The original NC was selected for our technique ensemble as it should have high precision, especially in projects where the naming conventions are strictly followed and is a common method by which developers identify tests for a given method during development (Hurdugaci and Zaidman 2012; Madeja and Porubȧn 2019). LCBA was selected as it can perform well in certain circumstances, specifically when the tests conform to the style of using an assert to test the returned value from a function immediately after the function is called. As both NC and LCBA are well-established techniques for test-to-code traceability recovery (Qusef et al. 2013, 2014; Madeja and Porubȧn 2019; Csuvik et al. 2019a), they also make good candidates to serve as comparison points for our other techniques.

NCC requires that the name of the test contains the name of the tested artefact. It was included in the technique ensemble as it utilises the strengths of NC but should achieve higher recall as it can establish many-to-one relationships between functions and tests, as opposed to the solely one-to-one relationships that are discoverable with traditional NC. This helps to alleviate some of the problems with traditional NC, as discussed in Section 2. LCS-B and LCS-U compute the ratio of the name lengths and the length of the longest common subsequence of the names of the test and the tested artefact. They were used as they utilise the same intuitions as NC and NCC respectively but instead of producing a binary score, they produce a real-valued score that indicates how close to satisfying NC/NCC the potential link is. This is useful as there are instances where NC/NCC are not satisfied but are very close to being satisfied, for example, in the case of NC, if there are extra words before or after the name of the function or, in the case of NCC, if the name of the function is abbreviated or has grammatical differences in the name of the test case. In these instances, the real-valued scores of LCS-B and LCS-U are more useful than the binary scores of NC and NCC as we can still determine if a test and a function are likely related. We include the normalised Levenshtein distance between the names as a technique as it provides a different view of name similarity to the longest common subsequence which is used in the LCS-B and LCS-U techniques. For these naming techniques, we use the simple method or class names as using FQNs causes the scores to have less difference between them. For example, all the FQNs in Commons Lang share the common prefix org.apache.commons.lang3 and many share even longer prefixes. Using the FQNs, therefore, squashes the distribution of the naming scores towards the high end making it more difficult to distinguish correct links from incorrect links.

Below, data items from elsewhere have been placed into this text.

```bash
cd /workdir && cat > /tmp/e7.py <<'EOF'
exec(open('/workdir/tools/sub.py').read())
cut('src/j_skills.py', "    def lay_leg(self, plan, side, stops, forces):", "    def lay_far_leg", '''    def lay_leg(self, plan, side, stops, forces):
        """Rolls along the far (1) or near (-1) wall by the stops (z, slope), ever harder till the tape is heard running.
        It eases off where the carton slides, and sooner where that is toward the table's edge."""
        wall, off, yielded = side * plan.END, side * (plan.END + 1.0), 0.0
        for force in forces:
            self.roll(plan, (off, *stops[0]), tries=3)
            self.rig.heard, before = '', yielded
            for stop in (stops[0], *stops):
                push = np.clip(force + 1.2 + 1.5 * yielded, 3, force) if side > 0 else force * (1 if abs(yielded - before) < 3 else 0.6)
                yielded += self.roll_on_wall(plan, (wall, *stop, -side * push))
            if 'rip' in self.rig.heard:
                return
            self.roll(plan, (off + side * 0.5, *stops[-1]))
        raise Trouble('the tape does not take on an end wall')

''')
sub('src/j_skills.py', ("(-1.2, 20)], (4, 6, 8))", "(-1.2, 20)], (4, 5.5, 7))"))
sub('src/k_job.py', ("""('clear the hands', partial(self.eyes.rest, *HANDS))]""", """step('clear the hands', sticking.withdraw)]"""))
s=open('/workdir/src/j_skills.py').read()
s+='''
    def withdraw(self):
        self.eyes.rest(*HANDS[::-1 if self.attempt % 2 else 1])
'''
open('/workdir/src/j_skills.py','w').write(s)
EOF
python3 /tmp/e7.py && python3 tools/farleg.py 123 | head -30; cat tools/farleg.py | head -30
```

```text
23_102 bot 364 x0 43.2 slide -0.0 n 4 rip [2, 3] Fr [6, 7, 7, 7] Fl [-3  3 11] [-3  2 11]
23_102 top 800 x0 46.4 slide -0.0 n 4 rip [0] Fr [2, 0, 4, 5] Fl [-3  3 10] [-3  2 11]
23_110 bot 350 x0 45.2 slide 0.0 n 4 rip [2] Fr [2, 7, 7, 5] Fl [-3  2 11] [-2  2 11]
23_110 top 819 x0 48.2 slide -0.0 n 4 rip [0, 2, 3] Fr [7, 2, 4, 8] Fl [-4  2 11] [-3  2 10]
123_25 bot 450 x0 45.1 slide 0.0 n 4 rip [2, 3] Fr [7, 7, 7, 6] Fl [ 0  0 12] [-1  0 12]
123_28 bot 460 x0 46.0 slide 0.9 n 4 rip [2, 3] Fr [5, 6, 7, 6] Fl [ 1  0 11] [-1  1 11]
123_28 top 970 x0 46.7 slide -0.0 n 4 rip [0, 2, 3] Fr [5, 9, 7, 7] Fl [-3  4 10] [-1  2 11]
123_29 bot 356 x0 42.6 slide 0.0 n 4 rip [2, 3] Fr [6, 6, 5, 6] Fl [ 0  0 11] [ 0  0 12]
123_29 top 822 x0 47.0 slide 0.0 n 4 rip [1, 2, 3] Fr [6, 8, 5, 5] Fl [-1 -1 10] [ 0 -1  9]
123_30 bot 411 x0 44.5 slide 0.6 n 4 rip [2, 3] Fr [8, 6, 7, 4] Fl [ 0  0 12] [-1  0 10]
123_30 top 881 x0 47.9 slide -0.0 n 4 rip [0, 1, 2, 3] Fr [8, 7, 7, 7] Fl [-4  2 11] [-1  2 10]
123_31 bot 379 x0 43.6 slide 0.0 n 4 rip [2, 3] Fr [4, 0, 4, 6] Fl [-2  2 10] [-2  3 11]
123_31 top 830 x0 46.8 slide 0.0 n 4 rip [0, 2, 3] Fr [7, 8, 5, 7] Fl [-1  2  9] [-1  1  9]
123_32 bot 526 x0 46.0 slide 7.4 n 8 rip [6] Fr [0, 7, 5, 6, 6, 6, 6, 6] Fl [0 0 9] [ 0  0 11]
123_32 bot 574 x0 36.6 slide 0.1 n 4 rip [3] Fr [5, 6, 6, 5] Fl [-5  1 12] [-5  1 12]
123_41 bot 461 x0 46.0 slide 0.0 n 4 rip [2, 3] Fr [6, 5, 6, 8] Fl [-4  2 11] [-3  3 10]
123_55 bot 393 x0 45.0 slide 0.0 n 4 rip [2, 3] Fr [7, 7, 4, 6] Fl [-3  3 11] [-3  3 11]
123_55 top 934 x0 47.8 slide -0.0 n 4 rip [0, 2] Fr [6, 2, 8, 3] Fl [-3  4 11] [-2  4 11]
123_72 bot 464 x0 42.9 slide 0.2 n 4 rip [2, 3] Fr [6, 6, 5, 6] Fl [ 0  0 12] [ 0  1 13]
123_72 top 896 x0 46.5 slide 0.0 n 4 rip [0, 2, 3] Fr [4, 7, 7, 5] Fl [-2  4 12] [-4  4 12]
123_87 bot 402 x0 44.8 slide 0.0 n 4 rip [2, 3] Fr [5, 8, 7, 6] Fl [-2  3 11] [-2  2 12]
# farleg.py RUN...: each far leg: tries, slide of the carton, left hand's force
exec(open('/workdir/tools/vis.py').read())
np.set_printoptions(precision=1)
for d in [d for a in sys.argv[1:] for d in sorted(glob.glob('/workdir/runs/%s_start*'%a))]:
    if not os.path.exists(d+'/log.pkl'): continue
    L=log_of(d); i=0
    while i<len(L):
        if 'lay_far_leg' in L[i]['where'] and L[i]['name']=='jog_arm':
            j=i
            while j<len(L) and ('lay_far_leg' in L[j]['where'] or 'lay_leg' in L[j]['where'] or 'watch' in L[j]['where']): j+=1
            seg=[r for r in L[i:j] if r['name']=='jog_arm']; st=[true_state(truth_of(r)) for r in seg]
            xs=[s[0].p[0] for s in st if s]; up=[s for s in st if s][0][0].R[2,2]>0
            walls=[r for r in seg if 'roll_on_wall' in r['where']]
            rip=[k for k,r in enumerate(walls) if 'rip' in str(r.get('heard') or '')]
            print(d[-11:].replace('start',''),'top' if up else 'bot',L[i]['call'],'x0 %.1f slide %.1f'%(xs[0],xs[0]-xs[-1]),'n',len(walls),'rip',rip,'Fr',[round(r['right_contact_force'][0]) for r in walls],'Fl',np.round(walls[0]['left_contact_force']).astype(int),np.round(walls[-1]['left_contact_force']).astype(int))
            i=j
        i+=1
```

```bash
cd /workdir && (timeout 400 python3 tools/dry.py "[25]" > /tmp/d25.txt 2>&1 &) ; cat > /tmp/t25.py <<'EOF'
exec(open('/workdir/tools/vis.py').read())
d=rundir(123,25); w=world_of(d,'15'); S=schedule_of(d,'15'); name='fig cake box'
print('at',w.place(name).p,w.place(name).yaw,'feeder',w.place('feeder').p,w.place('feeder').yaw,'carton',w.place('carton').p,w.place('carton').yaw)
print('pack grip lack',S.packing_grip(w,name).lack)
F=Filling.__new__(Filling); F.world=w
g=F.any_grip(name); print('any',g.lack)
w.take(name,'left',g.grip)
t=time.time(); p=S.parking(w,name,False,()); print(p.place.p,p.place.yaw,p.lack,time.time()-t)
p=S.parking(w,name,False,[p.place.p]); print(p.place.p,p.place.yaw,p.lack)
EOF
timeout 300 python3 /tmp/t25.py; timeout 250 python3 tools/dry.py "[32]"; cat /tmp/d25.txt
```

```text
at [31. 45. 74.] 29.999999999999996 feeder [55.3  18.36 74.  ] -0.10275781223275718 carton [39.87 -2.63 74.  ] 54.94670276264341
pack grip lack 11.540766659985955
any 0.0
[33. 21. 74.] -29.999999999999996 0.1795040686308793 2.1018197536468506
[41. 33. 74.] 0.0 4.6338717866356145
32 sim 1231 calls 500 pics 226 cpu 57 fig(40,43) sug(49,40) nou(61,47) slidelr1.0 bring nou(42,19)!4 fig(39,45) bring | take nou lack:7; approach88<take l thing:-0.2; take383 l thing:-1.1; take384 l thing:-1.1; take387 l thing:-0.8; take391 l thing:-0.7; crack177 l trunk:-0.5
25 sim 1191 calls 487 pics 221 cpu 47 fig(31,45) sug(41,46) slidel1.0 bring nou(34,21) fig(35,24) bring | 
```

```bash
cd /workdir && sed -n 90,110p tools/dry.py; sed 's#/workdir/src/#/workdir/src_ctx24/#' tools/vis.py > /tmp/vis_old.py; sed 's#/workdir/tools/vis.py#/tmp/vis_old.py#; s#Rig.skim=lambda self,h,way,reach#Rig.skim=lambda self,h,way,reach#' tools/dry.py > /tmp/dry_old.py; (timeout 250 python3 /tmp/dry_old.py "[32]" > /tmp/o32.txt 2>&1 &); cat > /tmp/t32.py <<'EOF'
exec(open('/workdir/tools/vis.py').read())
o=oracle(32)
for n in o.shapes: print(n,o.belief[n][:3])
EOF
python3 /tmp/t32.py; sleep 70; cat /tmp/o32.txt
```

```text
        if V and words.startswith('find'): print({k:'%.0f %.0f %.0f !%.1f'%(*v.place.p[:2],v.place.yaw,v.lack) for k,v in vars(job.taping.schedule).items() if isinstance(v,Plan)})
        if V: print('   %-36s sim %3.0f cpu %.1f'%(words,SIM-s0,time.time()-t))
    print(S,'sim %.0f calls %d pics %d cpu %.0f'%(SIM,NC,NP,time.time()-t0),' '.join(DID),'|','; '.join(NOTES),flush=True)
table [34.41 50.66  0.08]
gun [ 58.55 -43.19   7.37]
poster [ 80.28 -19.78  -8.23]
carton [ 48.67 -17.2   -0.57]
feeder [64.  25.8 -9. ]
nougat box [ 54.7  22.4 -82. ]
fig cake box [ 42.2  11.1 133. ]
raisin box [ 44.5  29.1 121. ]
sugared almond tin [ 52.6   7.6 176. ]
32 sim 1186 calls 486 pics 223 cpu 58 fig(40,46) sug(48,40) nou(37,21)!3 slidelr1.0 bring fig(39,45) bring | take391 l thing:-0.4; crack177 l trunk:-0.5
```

We include the Tarantula technique as, intuitively, the task of recovering test-to-code traceability links is similar to the task of fault localisation as, if a function is causing a test to fail, it is likely that the function and the test should be linked. Therefore, our intuition is that by adapting a well-known fault localisation technique to traceability we may find an effective method of recovering test-to-code trace links. The inclusion of the TFIDF technique is motivated similarly to Tarantula in that we view the task of determining the relevance of terms to a document as being analogous to the task of determining which functions are most relevant to a test case and therefore which functions are most likely to be the targets of that test. As TFIDF is a standard, well-tested method of establishing term relevance, we adapted this method to test-to-code traceability.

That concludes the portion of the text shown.